Love should be the silver thread that runs through all your conduct. Kindness, gentleness, long-suffering, forbearance, patience, sympathy, a willingness to enter into childish troubles, a readiness to take part in childish joys, — these are the cords by which a child may be led most easily, — these are the clues you must follow if you would find the way to his heart.

Few are to be found, even among grown-up people, who are not more easy to draw than to drive. There is that in all our minds which rises in arms against compulsion; we set up our backs and stiffen our necks at the very idea of a forced obedience. We are like young horses in the hand of a breaker: handle them kindly, and make much of them, and by and by you may guide them with thread; use them roughly and violently, and it will be many a month before you get the mastery of them at all.

Now children’s minds are cast in much the same mould as our own. Sternness and severity of manner chill them and throw them back. It shuts up their hearts, and you will weary yourself to find the door. But let them only see that you have an affectionate feeling towards them, — that you are really desirous to make them happy, and do them good, — that if you punish them, it is intended for their profit, and that, like the pelican, you would give your heart’s blood to nourish their souls; let them see this, I say, and they will soon be all your own. But they must be wooed with kindness, if their attention is ever to be won.

 

And surely reason itself might teach us this lesson. Children are weak and tender creatures, and, as such, they need patient and considerate treatment. We must handle them delicately, like frail machines, lest by rough fingering we do more harm than good. They are like young plants, and need gentle watering, — often, but little at a time.

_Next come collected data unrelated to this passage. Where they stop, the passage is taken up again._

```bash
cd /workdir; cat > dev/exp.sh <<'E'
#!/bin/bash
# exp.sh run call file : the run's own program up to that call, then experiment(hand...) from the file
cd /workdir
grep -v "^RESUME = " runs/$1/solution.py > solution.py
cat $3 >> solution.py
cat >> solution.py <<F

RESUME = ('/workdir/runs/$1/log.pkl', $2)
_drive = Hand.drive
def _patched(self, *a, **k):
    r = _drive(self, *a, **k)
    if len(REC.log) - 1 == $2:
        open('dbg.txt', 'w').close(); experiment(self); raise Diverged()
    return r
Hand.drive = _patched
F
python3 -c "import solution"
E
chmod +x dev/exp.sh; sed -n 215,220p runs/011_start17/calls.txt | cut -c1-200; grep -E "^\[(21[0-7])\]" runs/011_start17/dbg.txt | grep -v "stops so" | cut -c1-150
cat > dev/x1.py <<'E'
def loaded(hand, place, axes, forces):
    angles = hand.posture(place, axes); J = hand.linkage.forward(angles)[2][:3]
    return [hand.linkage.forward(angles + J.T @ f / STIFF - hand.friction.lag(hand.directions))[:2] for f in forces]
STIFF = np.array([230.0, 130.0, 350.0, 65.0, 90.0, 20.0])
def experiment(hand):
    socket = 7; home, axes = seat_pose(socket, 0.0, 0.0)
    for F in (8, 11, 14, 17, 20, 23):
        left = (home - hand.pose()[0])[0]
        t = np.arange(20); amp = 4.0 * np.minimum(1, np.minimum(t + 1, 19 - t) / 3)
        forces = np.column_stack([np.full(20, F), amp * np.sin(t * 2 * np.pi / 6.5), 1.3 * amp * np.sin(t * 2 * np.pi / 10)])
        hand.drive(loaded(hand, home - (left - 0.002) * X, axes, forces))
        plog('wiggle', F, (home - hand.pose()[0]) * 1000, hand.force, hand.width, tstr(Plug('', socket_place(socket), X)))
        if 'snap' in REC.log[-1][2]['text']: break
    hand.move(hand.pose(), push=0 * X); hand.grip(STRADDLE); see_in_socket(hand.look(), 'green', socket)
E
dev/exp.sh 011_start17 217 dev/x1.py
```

We must not expect all things at once. We must remember what children are, and teach them as they are able to bear. Their minds are like a lump of metal — not to be forged and made useful at once, but only by a succession of little blows. Their understandings are like narrow-necked vessels: we must pour in the wine of knowledge gradually, or much of it will be spilled and lost. “Line upon line, and precept upon precept, here a little and there a little,” must be our rule. The whetstone does its work slowly, but frequent rubbing will bring the scythe to a fine edge. Truly there is need of patience in training a child, but without it nothing can be done.

Nothing will compensate for the absence of this tenderness and love. A minister may speak the truth as it is in Jesus, clearly, forcibly, unanswerably; but if he does not speak it in love, few souls will be won. Just so you must set before your children their duty, — command, threaten, punish, reason, — but if affection be wanting in your treatment, your labour will be all in vain.

Love is one grand secret of successful training. Anger and harshness may frighten, but they will not persuade the child that you are right; and if he sees you often out of temper, you will soon cease to have his respect. A father who speaks to his son as Saul did to Jonathan (1 Sam. 20:30), need not expect to retain his influence over that son’s mind.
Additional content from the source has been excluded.